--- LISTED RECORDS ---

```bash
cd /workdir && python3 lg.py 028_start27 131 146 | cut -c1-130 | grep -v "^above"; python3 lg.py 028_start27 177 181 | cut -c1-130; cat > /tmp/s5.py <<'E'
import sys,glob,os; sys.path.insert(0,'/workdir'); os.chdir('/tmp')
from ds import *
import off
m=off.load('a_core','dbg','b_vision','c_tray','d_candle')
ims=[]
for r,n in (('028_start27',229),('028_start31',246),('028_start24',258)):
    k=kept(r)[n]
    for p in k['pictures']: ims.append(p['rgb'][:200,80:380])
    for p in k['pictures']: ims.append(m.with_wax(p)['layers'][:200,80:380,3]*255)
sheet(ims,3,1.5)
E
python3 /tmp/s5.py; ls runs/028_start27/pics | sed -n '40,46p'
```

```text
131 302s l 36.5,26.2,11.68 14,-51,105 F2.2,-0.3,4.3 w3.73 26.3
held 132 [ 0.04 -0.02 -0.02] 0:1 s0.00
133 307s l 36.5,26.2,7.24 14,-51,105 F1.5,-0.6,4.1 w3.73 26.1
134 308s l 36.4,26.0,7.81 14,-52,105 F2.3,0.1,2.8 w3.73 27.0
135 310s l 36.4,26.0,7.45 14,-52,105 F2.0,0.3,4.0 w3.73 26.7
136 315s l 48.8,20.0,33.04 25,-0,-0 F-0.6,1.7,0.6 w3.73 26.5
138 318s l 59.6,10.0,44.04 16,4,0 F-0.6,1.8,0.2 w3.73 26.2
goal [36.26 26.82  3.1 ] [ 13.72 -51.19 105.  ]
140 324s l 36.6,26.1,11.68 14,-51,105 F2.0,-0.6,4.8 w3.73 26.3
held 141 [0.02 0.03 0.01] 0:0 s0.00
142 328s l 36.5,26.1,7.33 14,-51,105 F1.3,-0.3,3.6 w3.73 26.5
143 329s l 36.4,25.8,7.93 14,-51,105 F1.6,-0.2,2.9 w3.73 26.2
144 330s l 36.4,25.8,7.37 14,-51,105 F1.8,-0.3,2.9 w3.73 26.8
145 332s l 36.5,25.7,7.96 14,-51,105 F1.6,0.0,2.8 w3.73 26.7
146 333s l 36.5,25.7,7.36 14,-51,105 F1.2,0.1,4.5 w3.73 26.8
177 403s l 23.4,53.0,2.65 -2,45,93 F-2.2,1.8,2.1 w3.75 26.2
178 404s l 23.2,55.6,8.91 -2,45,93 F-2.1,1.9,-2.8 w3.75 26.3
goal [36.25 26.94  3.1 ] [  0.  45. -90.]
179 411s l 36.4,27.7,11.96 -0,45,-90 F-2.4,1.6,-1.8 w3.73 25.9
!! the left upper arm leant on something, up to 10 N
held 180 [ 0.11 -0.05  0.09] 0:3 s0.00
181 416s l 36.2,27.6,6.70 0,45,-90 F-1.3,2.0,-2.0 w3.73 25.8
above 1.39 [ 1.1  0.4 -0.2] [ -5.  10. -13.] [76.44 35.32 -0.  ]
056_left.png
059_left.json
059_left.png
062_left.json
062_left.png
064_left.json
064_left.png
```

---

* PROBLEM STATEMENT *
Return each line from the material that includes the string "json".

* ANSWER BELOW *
059_left.json
062_left.json
064_left.json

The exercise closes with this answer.